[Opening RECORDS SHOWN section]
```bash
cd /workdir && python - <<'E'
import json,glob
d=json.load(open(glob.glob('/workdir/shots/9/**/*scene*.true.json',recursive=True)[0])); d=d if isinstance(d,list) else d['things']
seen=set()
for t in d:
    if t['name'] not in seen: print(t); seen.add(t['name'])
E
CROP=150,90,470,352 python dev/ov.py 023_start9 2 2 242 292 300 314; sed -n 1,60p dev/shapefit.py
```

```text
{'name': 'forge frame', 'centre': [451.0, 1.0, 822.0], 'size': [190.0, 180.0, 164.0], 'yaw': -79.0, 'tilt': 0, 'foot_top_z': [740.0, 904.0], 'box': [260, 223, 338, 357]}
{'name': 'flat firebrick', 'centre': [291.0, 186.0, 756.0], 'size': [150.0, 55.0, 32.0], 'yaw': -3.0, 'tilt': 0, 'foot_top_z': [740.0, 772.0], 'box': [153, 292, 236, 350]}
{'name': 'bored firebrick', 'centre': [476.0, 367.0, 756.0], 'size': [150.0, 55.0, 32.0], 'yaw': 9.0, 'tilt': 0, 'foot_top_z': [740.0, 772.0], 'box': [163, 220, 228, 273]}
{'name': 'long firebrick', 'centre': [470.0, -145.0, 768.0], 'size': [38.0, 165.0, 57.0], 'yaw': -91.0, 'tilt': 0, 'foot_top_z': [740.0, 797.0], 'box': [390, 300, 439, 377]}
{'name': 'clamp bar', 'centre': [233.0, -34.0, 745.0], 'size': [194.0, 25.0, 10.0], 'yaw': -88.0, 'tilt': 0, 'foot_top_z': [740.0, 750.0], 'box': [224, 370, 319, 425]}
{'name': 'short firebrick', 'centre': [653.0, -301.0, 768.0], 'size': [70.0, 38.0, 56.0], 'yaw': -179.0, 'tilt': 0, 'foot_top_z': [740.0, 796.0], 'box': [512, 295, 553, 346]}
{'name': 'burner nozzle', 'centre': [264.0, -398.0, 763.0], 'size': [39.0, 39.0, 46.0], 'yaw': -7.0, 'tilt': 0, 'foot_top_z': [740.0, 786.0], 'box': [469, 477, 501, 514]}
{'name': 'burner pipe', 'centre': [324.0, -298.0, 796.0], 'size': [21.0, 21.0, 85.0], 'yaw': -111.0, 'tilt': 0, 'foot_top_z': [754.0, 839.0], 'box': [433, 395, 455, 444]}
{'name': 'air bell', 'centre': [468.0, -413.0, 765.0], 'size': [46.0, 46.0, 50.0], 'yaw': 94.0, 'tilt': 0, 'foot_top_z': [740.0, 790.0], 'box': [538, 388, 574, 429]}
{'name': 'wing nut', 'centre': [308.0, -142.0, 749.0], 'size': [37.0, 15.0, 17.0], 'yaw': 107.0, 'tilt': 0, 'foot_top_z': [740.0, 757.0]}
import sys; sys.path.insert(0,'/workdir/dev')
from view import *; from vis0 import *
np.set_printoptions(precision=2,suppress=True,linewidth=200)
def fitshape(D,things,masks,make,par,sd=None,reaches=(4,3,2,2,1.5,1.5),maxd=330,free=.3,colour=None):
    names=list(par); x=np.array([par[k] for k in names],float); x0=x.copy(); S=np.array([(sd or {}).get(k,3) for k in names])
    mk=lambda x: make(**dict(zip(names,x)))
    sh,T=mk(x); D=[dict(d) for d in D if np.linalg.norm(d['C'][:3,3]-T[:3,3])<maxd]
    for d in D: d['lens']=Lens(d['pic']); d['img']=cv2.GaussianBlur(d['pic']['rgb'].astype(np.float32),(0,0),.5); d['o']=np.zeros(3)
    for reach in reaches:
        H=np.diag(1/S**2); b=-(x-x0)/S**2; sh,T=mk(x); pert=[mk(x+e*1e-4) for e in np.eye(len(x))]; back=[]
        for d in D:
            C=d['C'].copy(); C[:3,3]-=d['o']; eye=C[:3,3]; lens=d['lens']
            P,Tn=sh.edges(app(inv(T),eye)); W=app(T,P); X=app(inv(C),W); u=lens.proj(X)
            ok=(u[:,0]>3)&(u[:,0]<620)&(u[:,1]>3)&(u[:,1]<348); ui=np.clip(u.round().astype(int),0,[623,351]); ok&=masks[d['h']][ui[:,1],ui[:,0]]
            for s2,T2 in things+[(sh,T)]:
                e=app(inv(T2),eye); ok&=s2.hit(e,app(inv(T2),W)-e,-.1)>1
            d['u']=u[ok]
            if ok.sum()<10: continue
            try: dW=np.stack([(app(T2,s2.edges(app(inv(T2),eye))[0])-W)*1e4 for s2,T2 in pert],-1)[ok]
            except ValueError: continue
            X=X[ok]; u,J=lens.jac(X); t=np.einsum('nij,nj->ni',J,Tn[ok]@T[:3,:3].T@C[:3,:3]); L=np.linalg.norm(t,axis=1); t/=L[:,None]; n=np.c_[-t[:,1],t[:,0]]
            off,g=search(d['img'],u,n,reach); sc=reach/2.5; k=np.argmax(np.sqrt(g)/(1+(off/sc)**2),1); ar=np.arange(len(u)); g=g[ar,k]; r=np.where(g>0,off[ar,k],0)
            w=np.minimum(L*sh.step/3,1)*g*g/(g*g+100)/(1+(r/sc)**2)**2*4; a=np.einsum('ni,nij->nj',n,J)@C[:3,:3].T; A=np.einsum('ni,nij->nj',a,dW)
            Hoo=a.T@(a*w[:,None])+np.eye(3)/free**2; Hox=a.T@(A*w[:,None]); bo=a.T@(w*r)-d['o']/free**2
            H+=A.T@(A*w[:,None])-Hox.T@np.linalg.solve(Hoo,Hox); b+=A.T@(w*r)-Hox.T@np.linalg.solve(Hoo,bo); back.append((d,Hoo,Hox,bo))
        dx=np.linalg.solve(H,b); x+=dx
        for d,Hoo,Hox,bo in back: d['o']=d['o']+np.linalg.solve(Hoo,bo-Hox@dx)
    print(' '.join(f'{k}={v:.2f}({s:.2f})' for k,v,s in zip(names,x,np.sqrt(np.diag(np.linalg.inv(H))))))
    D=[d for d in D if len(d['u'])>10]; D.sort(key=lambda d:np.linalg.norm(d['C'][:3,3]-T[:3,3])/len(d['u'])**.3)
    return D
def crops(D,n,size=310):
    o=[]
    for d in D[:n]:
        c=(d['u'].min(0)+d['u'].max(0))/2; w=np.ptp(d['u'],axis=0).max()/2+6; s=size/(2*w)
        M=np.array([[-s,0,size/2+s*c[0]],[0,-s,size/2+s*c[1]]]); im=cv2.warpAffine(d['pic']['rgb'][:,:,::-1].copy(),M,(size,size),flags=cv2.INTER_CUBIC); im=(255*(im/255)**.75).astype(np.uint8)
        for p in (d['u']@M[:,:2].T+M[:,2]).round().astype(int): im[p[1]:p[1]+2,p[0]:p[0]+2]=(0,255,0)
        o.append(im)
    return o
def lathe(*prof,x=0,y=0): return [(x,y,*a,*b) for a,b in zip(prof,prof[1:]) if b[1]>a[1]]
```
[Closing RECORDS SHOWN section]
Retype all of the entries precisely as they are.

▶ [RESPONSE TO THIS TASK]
```bash
cd /workdir && python - <<'E'
import json,glob
d=json.load(open(glob.glob('/workdir/shots/9/**/*scene*.true.json',recursive=True)[0])); d=d if isinstance(d,list) else d['things']
seen=set()
for t in d:
    if t['name'] not in seen: print(t); seen.add(t['name'])
E
CROP=150,90,470,352 python dev/ov.py 023_start9 2 2 242 292 300 314; sed -n 1,60p dev/shapefit.py
```

```text
{'name': 'forge frame', 'centre': [451.0, 1.0, 822.0], 'size': [190.0, 180.0, 164.0], 'yaw': -79.0, 'tilt': 0, 'foot_top_z': [740.0, 904.0], 'box': [260, 223, 338, 357]}
{'name': 'flat firebrick', 'centre': [291.0, 186.0, 756.0], 'size': [150.0, 55.0, 32.0], 'yaw': -3.0, 'tilt': 0, 'foot_top_z': [740.0, 772.0], 'box': [153, 292, 236, 350]}
{'name': 'bored firebrick', 'centre': [476.0, 367.0, 756.0], 'size': [150.0, 55.0, 32.0], 'yaw': 9.0, 'tilt': 0, 'foot_top_z': [740.0, 772.0], 'box': [163, 220, 228, 273]}
{'name': 'long firebrick', 'centre': [470.0, -145.0, 768.0], 'size': [38.0, 165.0, 57.0], 'yaw': -91.0, 'tilt': 0, 'foot_top_z': [740.0, 797.0], 'box': [390, 300, 439, 377]}
{'name': 'clamp bar', 'centre': [233.0, -34.0, 745.0], 'size': [194.0, 25.0, 10.0], 'yaw': -88.0, 'tilt': 0, 'foot_top_z': [740.0, 750.0], 'box': [224, 370, 319, 425]}
{'name': 'short firebrick', 'centre': [653.0, -301.0, 768.0], 'size': [70.0, 38.0, 56.0], 'yaw': -179.0, 'tilt': 0, 'foot_top_z': [740.0, 796.0], 'box': [512, 295, 553, 346]}
{'name': 'burner nozzle', 'centre': [264.0, -398.0, 763.0], 'size': [39.0, 39.0, 46.0], 'yaw': -7.0, 'tilt': 0, 'foot_top_z': [740.0, 786.0], 'box': [469, 477, 501, 514]}
{'name': 'burner pipe', 'centre': [324.0, -298.0, 796.0], 'size': [21.0, 21.0, 85.0], 'yaw': -111.0, 'tilt': 0, 'foot_top_z': [754.0, 839.0], 'box': [433, 395, 455, 444]}
{'name': 'air bell', 'centre': [468.0, -413.0, 765.0], 'size': [46.0, 46.0, 50.0], 'yaw': 94.0, 'tilt': 0, 'foot_top_z': [740.0, 790.0], 'box': [538, 388, 574, 429]}
{'name': 'wing nut', 'centre': [308.0, -142.0, 749.0], 'size': [37.0, 15.0, 17.0], 'yaw': 107.0, 'tilt': 0, 'foot_top_z': [740.0, 757.0]}
import sys; sys.path.insert(0,'/workdir/dev')
from view import *; from vis0 import *
np.set_printoptions(precision=2,suppress=True,linewidth=200)
def fitshape(D,things,masks,make,par,sd=None,reaches=(4,3,2,2,1.5,1.5),maxd=330,free=.3,colour=None):
    names=list(par); x=np.array([par[k] for k in names],float); x0=x.copy(); S=np.array([(sd or {}).get(k,3) for k in names])
    mk=lambda x: make(**dict(zip(names,x)))
    sh,T=mk(x); D=[dict(d) for d in D if np.linalg.norm(d['C'][:3,3]-T[:3,3])<maxd]
    for d in D: d['lens']=Lens(d['pic']); d['img']=cv2.GaussianBlur(d['pic']['rgb'].astype(np.float32),(0,0),.5); d['o']=np.zeros(3)
    for reach in reaches:
        H=np.diag(1/S**2); b=-(x-x0)/S**2; sh,T=mk(x); pert=[mk(x+e*1e-4) for e in np.eye(len(x))]; back=[]
        for d in D:
            C=d['C'].copy(); C[:3,3]-=d['o']; eye=C[:3,3]; lens=d['lens']
            P,Tn=sh.edges(app(inv(T),eye)); W=app(T,P); X=app(inv(C),W); u=lens.proj(X)
            ok=(u[:,0]>3)&(u[:,0]<620)&(u[:,1]>3)&(u[:,1]<348); ui=np.clip(u.round().astype(int),0,[623,351]); ok&=masks[d['h']][ui[:,1],ui[:,0]]
            for s2,T2 in things+[(sh,T)]:
                e=app(inv(T2),eye); ok&=s2.hit(e,app(inv(T2),W)-e,-.1)>1
            d['u']=u[ok]
            if ok.sum()<10: continue
            try: dW=np.stack([(app(T2,s2.edges(app(inv(T2),eye))[0])-W)*1e4 for s2,T2 in pert],-1)[ok]
            except ValueError: continue
            X=X[ok]; u,J=lens.jac(X); t=np.einsum('nij,nj->ni',J,Tn[ok]@T[:3,:3].T@C[:3,:3]); L=np.linalg.norm(t,axis=1); t/=L[:,None]; n=np.c_[-t[:,1],t[:,0]]
            off,g=search(d['img'],u,n,reach); sc=reach/2.5; k=np.argmax(np.sqrt(g)/(1+(off/sc)**2),1); ar=np.arange(len(u)); g=g[ar,k]; r=np.where(g>0,off[ar,k],0)
            w=np.minimum(L*sh.step/3,1)*g*g/(g*g+100)/(1+(r/sc)**2)**2*4; a=np.einsum('ni,nij->nj',n,J)@C[:3,:3].T; A=np.einsum('ni,nij->nj',a,dW)
            Hoo=a.T@(a*w[:,None])+np.eye(3)/free**2; Hox=a.T@(A*w[:,None]); bo=a.T@(w*r)-d['o']/free**2
            H+=A.T@(A*w[:,None])-Hox.T@np.linalg.solve(Hoo,Hox); b+=A.T@(w*r)-Hox.T@np.linalg.solve(Hoo,bo); back.append((d,Hoo,Hox,bo))
        dx=np.linalg.solve(H,b); x+=dx
        for d,Hoo,Hox,bo in back: d['o']=d['o']+np.linalg.solve(Hoo,bo-Hox@dx)
    print(' '.join(f'{k}={v:.2f}({s:.2f})' for k,v,s in zip(names,x,np.sqrt(np.diag(np.linalg.inv(H))))))
    D=[d for d in D if len(d['u'])>10]; D.sort(key=lambda d:np.linalg.norm(d['C'][:3,3]-T[:3,3])/len(d['u'])**.3)
    return D
def crops(D,n,size=310):
    o=[]
    for d in D[:n]:
        c=(d['u'].min(0)+d['u'].max(0))/2; w=np.ptp(d['u'],axis=0).max()/2+6; s=size/(2*w)
        M=np.array([[-s,0,size/2+s*c[0]],[0,-s,size/2+s*c[1]]]); im=cv2.warpAffine(d['pic']['rgb'][:,:,::-1].copy(),M,(size,size),flags=cv2.INTER_CUBIC); im=(255*(im/255)**.75).astype(np.uint8)
        for p in (d['u']@M[:,:2].T+M[:,2]).round().astype(int): im[p[1]:p[1]+2,p[0]:p[0]+2]=(0,255,0)
        o.append(im)
    return o
def lathe(*prof,x=0,y=0): return [(x,y,*a,*b) for a,b in zip(prof,prof[1:]) if b[1]>a[1]]
```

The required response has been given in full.